Published: 13 Jul 2009 01:51:51 PST

* IRELAND

-- There is an acceptance in Ireland that it needs to pay for the over-leveraged years of the "Celtic Tiger" economy and trade unions have held off from strikes or industrial action.

-- Ireland unveiled a five-year austerity programme earlier this year to tackle the worst public finances in the euro zone.

-- Dublin is targeting 8 billion euros ($11.29 billion) in tax hikes and spending cuts in 2010-2011 on top of 3.3 billion euros ($4.60 billion) worth of measures detailed in an emergency budget in April, its second in six month. The government has also signalled that cuts to social welfare, a new carbon tax and property tax are on the cards for December.
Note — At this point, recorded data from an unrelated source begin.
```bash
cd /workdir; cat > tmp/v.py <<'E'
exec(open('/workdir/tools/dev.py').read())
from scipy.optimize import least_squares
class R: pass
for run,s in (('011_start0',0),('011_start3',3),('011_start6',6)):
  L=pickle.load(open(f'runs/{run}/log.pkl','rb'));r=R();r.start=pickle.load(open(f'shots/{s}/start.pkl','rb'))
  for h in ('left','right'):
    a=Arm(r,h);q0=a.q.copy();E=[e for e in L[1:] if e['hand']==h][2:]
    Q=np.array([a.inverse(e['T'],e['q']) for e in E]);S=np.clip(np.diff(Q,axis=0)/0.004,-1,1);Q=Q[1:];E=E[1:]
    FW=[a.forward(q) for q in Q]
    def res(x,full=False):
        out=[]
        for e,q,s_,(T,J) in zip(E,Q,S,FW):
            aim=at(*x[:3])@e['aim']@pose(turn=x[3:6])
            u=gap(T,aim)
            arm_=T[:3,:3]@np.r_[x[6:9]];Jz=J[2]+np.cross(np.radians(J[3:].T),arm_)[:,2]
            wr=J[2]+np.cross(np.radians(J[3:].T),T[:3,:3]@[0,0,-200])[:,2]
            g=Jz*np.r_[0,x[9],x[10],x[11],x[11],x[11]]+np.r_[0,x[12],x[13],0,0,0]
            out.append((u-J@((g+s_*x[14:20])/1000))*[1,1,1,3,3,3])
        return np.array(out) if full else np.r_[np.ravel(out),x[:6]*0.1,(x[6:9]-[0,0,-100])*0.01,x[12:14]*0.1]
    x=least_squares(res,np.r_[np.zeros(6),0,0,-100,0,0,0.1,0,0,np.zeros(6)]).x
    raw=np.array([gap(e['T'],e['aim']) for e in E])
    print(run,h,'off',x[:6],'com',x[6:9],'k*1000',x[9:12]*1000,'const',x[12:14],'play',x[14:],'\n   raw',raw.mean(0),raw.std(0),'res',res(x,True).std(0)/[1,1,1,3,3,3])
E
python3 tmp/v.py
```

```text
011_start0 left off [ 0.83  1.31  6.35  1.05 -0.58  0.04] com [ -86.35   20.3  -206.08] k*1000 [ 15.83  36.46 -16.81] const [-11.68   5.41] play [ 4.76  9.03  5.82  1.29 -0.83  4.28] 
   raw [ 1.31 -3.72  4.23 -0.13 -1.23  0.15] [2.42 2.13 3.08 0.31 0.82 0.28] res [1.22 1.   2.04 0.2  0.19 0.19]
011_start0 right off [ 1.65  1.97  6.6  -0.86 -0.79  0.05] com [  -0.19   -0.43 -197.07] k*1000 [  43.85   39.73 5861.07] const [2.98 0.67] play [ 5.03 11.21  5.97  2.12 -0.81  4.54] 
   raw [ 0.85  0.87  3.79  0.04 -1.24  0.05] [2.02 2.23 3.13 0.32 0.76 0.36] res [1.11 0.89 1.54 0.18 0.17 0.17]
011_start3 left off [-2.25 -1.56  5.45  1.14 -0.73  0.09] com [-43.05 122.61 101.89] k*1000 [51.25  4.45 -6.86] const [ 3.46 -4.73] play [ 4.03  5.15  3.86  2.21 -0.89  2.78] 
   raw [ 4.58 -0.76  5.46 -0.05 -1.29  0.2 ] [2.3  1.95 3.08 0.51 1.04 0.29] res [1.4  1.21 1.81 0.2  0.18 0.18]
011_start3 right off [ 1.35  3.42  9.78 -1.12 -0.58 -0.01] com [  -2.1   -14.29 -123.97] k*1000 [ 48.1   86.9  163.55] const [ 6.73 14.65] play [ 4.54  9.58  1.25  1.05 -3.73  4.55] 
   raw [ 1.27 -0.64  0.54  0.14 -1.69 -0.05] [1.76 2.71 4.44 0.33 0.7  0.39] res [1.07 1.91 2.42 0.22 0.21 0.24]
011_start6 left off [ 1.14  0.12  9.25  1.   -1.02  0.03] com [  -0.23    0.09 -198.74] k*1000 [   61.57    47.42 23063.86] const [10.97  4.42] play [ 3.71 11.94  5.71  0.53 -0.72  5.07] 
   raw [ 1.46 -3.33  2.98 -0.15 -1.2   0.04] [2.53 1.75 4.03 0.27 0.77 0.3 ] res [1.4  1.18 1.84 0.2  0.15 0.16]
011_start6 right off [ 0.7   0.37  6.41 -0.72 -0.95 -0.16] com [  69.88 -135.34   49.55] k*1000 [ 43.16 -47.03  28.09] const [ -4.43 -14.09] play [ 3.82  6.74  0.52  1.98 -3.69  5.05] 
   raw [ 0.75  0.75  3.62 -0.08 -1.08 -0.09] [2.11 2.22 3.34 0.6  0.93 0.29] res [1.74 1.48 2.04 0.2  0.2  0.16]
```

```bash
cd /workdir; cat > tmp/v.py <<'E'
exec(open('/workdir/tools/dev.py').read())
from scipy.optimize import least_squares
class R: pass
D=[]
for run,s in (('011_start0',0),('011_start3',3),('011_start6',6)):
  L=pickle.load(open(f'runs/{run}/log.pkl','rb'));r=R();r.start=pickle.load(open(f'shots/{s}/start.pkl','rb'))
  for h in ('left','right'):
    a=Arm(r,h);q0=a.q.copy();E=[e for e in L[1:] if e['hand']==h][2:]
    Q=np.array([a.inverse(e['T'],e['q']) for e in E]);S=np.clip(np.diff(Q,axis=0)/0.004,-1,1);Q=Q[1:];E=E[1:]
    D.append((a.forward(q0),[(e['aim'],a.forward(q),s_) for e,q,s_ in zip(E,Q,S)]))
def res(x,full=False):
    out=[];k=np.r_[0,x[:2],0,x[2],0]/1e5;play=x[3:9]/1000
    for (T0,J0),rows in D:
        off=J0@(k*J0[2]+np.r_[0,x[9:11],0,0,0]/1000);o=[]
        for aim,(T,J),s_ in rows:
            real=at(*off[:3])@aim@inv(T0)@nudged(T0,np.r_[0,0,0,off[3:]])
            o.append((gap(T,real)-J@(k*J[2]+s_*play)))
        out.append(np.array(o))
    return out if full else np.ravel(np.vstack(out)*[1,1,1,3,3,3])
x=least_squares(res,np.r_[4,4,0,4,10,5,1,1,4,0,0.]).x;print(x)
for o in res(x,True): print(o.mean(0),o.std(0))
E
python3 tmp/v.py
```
-- Ireland aims to squeeze its budget deficit from an estimated 10.75 percent of GDP in 2009, proportionately the worst in the euro zone, to 3 percent by 2013, the EU limit.

* LITHUANIA

-- Lithuania discussed more budget cuts and tax hikes in June to prop up finances and protect its currency peg. A supplementary budget aimed to save 1 billion litas ($289.6 million), as the government repeated its prediction that the economy could shrink by 18.2 percent in 2009.

-- The government has also raised value added tax (VAT) rate to 19 percent from 18 percent, scrapped most VAT breaks, raised social taxes for the self-employed and excise duties on petrol and alcohol in the original budget 2009 approved at end-December. To help to balance the social budget, the government slashed transfers to private pension funds to 3 percent from 5.5 percent of social tax payments.

* ROMANIA

-- Romania's centre-left government has scrapped plans to hike public sector wages in 2009, reflecting IMF-mandated budget cuts. The six-month-old cabinet has enforced spending cuts accounting for roughly 1 percent of GDP.

-- It now expects the economy to shrink in 2009 as the global crisis has slashed lending, consumption and demand for Romanian goods abroad and forced it to secure 20 billion euros in IMF-led aid last March.

-- Under the terms of the IMF deal, Romania agreed to budget gap ceilings ranging from 1.6 percent of GDP at the end of the first quarter to 4.6 percent at the end of 2009. Bucharest will lower its deficits to meet the EU's 3-percent cap by 2011.

* SLOVENIA

-- Euro zone member Slovenia cut the planned 2009 budget spending last month for the second time this year and increased the expected budget deficit to 5.5 percent of GDP from 3.4 percent seen in March. The planned budget spending was cut mainly by cutting spending in defence and transport investments.